NEW BUSINESS NEWSLETTER
Zen Web Solutions is the specialist division of Zen Internet dedicated to online business development and the production and promotion of company Web sites. The team also produces a quarterly e-mail newsletter - available on free subscription - with useful business tips and how-to information. The current issue includes "Content Google will love" - a guide to effective copywriting - and "Is your company ready for SEO" - what you need to know about successful search engine optimisation. Whatever your business, you'll always find something useful and interesting when this newsletter drops into your mailbox. See a full copy of the latest edition and quick sign-up form here:
GET BACK TO ME LATER
If you get e-mail messages that you know you should reply to, but would rather handle at another time, you might appreciate HitMeLater.com, which lets you delete a message but have it sent back to you again later - when you think you might be up to dealing with it. Send any message to 12@hitmelater.com, and it'll come back 12 hours later. Send it to Saturday@hitmelater.com, and you can read it again at the weekend. The service is free and there's no signing-up to do. There's a similar service at iwantsandy.com with more options. You do have to register, but it covers a wider range of dates and customisation free of charge. You can write or copy any message you like, as long as it begins with "remember" or "remind", such as "Remember to look at this in 7 days" or "Remind me about this on 11/12/08".
FREE BROADBAND ROLLOUT
The £300m plan to provide broadband access to a million disadvantaged homes, first suggested by the Prime Minister in his Labour Party Conference speech, will begin after Christmas. Details have been released explaining how the scheme will be implemented across the UK. 20,000 children between 7 and 18 from disadvantaged families in Suffolk and Oldham will be invited to take part in trial runs next February. If all goes well, the scheme will become available nationwide in Autumn 2009. To qualify for the grant handed out to pay for a computer, software, one years broadband access and ongoing technical support families must earn less than £15,500 per year or be on Income Support. If the scheme is a success, it has been estimated that 150,000 children could benefit.
WHO GETS EU CASH?
The names of the beneficiaries of the 10 billion or so of grants and other forms of support, awarded by the EU Commission every year, are revealed for the first time by a new Web site, described as "one of the building blocks in the Commission's wider European Transparency Initiative (ETI)". It provides a search engine with access to 28,000 entries on Commission-run programmes in policy areas like research, education and culture, energy, transport and aid to non-EU countries.
COMMON MARKETING
The EU Commission is planning to enforce an initiative to make online shopping across EU countries easier and cheaper. The commission wants online stores to give clear information on price - including additional charges and fees - to consumers before they commit to buying a product. It hopes to increase consumer confidence towards online shopping within the EU, and encourage consumers to cross borders with their spending.
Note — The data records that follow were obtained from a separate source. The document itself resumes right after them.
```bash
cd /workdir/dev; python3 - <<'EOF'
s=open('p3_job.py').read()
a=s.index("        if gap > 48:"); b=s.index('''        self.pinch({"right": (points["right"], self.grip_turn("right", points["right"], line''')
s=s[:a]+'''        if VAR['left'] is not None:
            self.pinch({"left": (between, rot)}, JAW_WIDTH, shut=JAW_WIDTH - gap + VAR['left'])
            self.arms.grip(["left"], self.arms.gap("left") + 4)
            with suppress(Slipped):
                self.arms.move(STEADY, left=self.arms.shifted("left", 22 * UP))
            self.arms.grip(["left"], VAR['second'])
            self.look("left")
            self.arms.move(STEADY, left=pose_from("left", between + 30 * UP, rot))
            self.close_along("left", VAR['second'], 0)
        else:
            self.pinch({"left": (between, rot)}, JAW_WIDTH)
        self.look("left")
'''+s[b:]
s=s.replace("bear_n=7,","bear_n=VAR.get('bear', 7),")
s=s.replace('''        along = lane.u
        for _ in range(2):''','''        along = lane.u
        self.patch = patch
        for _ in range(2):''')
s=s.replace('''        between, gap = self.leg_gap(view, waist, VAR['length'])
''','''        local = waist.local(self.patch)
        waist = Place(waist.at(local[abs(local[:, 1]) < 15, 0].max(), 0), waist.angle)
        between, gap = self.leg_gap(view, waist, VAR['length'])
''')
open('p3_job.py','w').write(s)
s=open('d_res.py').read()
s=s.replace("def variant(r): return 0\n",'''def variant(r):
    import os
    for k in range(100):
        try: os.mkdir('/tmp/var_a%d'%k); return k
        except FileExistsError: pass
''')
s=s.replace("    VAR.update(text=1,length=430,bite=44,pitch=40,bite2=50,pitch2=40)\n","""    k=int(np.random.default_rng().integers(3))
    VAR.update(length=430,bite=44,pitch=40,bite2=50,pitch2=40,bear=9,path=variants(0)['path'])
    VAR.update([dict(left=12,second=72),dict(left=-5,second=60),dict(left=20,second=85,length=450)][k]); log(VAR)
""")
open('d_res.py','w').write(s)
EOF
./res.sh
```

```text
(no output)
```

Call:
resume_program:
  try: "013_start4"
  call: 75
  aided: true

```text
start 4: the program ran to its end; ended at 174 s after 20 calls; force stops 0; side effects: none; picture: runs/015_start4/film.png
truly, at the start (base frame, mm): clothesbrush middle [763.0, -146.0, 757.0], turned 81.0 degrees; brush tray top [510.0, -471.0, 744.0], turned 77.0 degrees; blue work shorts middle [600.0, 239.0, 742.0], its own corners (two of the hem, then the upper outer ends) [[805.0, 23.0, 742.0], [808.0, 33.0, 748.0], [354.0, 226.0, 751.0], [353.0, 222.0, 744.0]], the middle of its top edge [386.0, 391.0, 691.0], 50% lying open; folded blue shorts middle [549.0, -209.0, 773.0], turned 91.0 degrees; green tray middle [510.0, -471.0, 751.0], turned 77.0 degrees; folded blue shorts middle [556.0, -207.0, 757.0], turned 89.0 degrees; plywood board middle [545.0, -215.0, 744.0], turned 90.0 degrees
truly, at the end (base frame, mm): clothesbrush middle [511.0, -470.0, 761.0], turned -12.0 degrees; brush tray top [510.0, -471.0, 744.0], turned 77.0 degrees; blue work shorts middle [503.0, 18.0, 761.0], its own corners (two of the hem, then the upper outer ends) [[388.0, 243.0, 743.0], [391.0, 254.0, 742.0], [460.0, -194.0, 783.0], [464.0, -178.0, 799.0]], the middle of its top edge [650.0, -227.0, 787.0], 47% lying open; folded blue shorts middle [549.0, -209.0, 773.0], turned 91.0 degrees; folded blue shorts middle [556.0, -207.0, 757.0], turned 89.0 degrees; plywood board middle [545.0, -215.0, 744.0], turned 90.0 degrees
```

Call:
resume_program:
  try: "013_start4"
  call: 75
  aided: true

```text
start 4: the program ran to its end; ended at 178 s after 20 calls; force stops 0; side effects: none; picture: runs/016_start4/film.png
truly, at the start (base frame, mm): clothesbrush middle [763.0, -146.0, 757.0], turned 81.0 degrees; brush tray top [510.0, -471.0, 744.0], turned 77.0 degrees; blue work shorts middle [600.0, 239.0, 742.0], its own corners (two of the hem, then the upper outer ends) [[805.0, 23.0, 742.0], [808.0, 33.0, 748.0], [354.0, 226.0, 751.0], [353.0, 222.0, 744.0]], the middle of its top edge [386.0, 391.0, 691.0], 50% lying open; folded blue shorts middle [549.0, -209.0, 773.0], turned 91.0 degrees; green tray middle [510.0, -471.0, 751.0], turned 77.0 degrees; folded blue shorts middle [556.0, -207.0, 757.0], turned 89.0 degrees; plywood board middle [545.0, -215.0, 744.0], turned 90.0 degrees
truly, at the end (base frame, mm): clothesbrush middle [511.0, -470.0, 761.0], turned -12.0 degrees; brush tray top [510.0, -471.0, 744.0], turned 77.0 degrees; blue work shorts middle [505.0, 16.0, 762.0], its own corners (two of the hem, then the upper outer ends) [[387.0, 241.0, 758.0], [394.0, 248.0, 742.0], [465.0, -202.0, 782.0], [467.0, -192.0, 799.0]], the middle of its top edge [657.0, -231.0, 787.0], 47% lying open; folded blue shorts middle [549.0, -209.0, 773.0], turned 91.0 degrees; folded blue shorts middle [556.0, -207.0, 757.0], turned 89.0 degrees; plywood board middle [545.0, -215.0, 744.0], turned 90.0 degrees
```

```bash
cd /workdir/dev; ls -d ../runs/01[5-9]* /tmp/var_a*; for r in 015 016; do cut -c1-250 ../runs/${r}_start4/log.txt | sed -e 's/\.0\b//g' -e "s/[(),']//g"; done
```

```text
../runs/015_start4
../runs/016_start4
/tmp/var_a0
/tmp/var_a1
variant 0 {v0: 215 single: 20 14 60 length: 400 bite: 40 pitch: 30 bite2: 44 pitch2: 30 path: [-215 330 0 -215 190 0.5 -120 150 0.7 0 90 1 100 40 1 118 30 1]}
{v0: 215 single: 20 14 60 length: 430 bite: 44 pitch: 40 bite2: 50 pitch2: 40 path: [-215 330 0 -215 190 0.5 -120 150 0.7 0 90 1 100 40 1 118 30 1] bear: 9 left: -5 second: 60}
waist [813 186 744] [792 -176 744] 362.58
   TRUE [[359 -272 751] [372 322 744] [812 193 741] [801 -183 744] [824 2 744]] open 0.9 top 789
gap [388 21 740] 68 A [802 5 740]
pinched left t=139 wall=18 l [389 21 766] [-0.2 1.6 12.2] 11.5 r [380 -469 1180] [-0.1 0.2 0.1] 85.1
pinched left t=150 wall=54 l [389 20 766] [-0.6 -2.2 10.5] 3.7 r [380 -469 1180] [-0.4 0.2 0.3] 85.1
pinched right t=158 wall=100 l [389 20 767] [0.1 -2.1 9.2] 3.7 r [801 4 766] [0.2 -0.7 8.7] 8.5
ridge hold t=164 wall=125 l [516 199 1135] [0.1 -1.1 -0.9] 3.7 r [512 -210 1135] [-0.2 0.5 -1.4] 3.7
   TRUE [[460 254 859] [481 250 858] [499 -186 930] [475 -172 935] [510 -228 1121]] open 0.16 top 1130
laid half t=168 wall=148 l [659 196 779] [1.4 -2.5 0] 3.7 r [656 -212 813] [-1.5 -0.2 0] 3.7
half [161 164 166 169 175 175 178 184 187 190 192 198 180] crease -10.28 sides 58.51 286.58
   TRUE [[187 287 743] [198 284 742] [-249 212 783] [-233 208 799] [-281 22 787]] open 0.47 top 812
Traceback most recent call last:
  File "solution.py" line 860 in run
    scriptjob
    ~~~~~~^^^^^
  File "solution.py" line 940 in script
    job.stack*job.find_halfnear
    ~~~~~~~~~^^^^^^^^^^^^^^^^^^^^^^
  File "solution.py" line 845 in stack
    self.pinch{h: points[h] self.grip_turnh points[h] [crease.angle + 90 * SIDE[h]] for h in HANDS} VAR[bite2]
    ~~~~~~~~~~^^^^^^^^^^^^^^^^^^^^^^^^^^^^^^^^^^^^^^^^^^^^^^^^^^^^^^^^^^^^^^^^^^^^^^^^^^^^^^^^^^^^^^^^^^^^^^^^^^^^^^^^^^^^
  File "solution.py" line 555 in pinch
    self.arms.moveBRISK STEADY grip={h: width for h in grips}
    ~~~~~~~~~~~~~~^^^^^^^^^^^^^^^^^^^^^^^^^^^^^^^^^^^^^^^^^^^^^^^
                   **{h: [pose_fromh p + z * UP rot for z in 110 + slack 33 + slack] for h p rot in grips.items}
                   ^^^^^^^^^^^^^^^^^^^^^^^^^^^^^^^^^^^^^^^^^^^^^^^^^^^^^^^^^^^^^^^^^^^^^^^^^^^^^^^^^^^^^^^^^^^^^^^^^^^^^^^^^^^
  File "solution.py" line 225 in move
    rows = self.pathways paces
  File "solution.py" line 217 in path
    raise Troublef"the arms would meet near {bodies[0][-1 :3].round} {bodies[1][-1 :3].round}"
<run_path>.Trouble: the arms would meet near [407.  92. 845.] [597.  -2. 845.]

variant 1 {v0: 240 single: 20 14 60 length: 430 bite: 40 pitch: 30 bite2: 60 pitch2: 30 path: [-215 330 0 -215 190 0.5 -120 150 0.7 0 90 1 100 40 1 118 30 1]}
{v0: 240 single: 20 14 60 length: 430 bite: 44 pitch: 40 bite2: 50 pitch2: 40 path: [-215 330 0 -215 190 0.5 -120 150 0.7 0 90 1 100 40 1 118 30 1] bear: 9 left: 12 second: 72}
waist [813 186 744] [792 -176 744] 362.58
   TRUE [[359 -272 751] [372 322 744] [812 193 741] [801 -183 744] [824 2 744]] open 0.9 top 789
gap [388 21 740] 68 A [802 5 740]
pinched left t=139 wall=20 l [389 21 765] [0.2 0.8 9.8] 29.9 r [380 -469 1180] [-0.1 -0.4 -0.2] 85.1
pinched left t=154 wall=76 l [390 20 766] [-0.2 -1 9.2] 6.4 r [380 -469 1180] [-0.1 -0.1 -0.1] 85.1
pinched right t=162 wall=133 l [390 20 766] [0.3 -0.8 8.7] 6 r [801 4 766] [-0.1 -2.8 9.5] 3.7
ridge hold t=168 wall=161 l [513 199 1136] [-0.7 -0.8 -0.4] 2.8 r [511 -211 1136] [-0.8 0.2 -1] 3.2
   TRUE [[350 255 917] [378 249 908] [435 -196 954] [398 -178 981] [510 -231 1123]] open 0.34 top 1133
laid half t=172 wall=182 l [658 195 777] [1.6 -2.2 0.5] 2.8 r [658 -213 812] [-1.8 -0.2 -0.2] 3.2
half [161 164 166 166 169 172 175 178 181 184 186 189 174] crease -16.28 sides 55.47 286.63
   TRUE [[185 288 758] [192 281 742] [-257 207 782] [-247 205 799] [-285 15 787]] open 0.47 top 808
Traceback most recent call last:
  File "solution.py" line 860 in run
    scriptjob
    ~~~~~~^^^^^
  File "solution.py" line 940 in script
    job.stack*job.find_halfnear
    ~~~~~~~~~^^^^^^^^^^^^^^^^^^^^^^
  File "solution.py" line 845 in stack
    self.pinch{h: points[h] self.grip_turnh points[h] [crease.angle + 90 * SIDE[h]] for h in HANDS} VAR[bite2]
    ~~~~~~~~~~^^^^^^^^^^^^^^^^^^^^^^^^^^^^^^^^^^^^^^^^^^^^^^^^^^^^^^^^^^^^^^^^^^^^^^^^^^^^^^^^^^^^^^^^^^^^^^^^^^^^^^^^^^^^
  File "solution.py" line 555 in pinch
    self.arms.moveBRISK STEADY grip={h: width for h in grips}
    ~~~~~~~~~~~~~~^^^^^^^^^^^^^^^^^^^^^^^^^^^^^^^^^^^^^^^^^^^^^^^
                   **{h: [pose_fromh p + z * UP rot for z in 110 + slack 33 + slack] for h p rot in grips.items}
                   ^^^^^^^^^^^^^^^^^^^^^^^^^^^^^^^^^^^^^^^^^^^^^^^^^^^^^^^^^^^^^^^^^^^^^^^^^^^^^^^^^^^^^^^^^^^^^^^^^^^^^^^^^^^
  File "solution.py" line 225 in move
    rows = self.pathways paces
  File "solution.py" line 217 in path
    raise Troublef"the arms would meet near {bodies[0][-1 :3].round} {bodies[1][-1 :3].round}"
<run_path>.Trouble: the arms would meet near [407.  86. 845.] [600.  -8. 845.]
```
Currently around 150 million consumers in the EU shop online, but only one fifth of them buy from companies outside their home countries. The commission wants to encourage consumers to cross borders with their spending, giving businesses a bigger market to target - as well as more competition - which should mean lower prices for shoppers.
GAMBLING ON GOOGLE
Search engines allow pay-per-click advertisers to promote almost anything, but have consistently refused ads that promoted any kind of gambling. Google has maintained a long-standing US and worldwide ban preventing bookmakers, casinos and others in the gambling industry getting into its paid-for search results. Now, following recent policy reversals by Yahoo! and Microsoft, Google UK is allowing gambling advertising on its sites in England, Scotland and Wales. The decision came a day after figures were released showing a 25 per cent increase in people in Britain seeking help with gambling problems and was condemned as "irresponsible" by MPs and church leaders. A Church of England spokesman said: Whatever people are searching for on Google, it probably is not the chance to risk developing a serious problem that could have a hugely negative effect on themselves and their family. As people are facing more financial uncertainty, the fantasy of instant wealth could become particularly attractive and the consequences of losses correspondingly serious". MPs of all parties warned Google not to exacerbate the problems of online gambling. Peter Kilfoyle, the former Labour Defence minister, said: "It's the height of stupidity. It seems probably the worst of times for people to be encouraging gambling... after we have been facing a financial crisis built on reckless gambling in the markets". The move will also allow non-UK companies, such as Gibraltar-based 888.com and PartyGaming to enhance their push into the British market. James Cashmore of Google said: "We've decided to amend our policy to allow text ads to appear against search queries related to gambling in Great Britain. We hope this will enhance the search experience for users and help advertisers connect with interested consumers".
POOLED RESOURCES
What's wrong with the Internet? It's a "cesspool", apparently, a festering sea of bad information, according to Google CEO Eric Schmidt. He was talking to a group of visiting magazine executives at the Google campus in Mountain View, California. The solution, he said, was brands. "Brands are how you sort out the cesspool". When questioned, Schmidt declined to advise the magazine executives on how to rank higher in Google's search results. "We don't actually want you to be successful", he said. But the CEO did concede that Google depended on magazines and their old-media brethren in some fairly significant ways. "We don't do content", he said. "You all create content. It's a natural partnership".
GLOBAL WARNING
Google has added a fighter jet to its fleet of aircraft. The new purchase is a Dornier Alpha Jet from Germany, described by its manufacturers as a twin-engine strike aircraft. Google's other planes include a Boeing 757 and a Boeing 767.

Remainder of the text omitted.